Circuits courts – Exploration des maillons brisés des politiques de la chaîne d’approvisionnement en minéraux

Synthèse du rapport « Short circuits – Exploring the broken links of mineral supply chain policies in the electric vehicle industry » publié en mai 2024 par Rainforest Foundation Norway et AidEnvironment.

❇️ Introduction et contexte
Le rapport s’ouvre sur un constat alarmant : la transition vers les véhicules électriques, bien que nécessaire pour atteindre les objectifs climatiques de l’Accord de Paris, exerce une pression croissante sur les écosystèmes forestiers tropicaux. Entre 2000 et 2020, 62% de la déforestation liée aux activités minières s’est concentrée dans les forêts tropicales et subtropicales, alors que ces zones ne représentent que 29% des surfaces minières mondiales.
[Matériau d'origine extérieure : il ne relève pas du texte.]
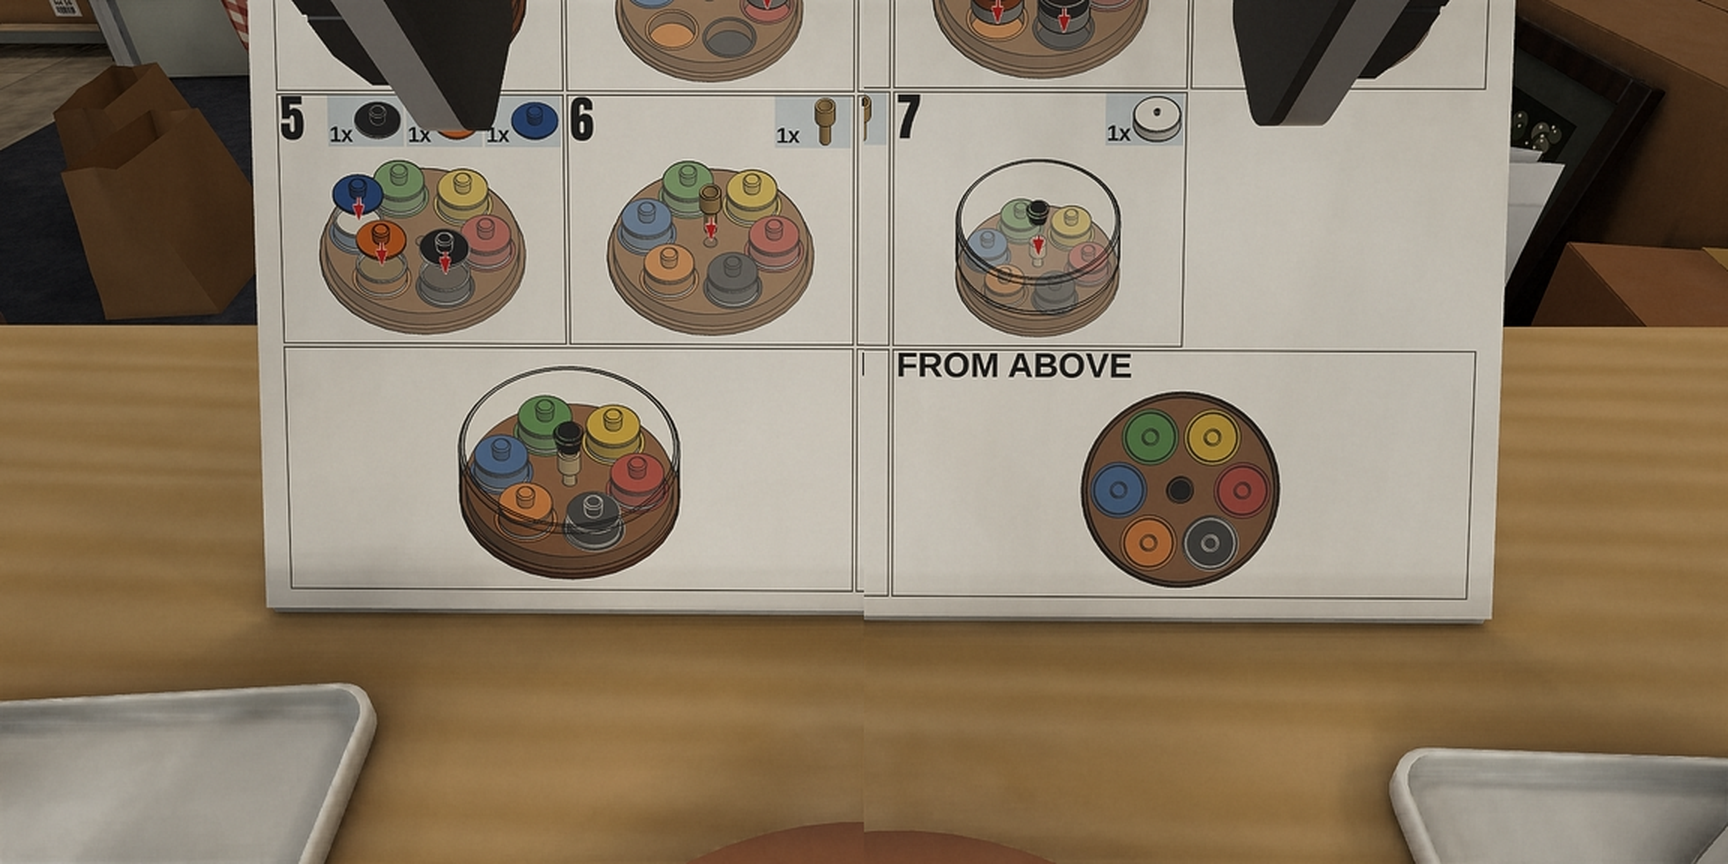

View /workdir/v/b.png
Cette situation est d’autant plus préoccupante que plus de la moitié des minéraux nécessaires à la transition énergétique se trouve sur ou à proximité des terres des peuples autochtones.

L’industrie automobile apparaît comme un acteur majeur de cette problématique. Elle représente le deuxième secteur le plus important en termes de déforestation liée aux activités minières, juste après le secteur de la construction. Les projections de l’Agence Internationale de l’Énergie soulignent l’ampleur du défi : la flotte mondiale de véhicules électriques devra passer de 40 millions actuellement à environ 240 millions d’ici 2030 pour respecter les objectifs climatiques.

❇️ Méthodologie et portée de l’étude
Les auteurs ont mené une évaluation approfondie des pratiques de diligence raisonnable de 19 entreprises majeures : 11 constructeurs automobiles (dont BMW, Tesla, Volkswagen) et 8 fabricants de batteries (comme CATL, LG Energy Solution). L’analyse s’est structurée autour de trois piliers :

  • Les politiques et engagements des entreprises
  • La mise en œuvre et la gestion de ces engagements
  • La transparence et la performance

L’évaluation s’est appuyée sur des cadres reconnus comme les directives de l’OCDE et les standards de l’Initiative pour l’Assurance d’une Exploitation Minière Responsable (IRMA). Les chercheurs ont accordé une attention particulière aux risques liés à la biodiversité, à la déforestation et aux droits des peuples autochtones.

❇️ Résultats principaux
L’analyse révèle des disparités importantes entre les entreprises. Tesla arrive en tête avec un score global de 60%, tandis que BYD ferme la marche avec 8%. Les constructeurs automobiles obtiennent en moyenne de meilleurs résultats (40%) que les fabricants de batteries (29%).

Un constat préoccupant émerge : sur les 19 entreprises étudiées, seules sept constructeurs automobiles et un fabricant de batteries ont adopté des engagements contre la déforestation. Plus inquiétant encore, aucune entreprise n’a fixé d’objectifs spécifiques « zéro déforestation » pour ses chaînes d’approvisionnement en minerais. Concernant les droits des peuples autochtones, seules cinq entreprises intègrent le principe du consentement libre, préalable et éclairé dans leur politique d’approvisionnement responsable.

❇️ Recommandations et perspectives d’avenir
Le rapport formule des recommandations détaillées pour les différentes parties prenantes. Pour les entreprises, il préconise l’adoption d’engagements temporels précis visant à éliminer la déforestation de leurs chaînes d’approvisionnement. Pour les décideurs politiques, il recommande la mise en place de cadres réglementaires exigeant une plus grande transparence et une diligence raisonnable obligatoire.

Les auteurs soulignent que les nouvelles réglementations, comme le Règlement Batteries de l’UE, offrent une opportunité unique d’améliorer les pratiques de diligence raisonnable environnementale et sociale.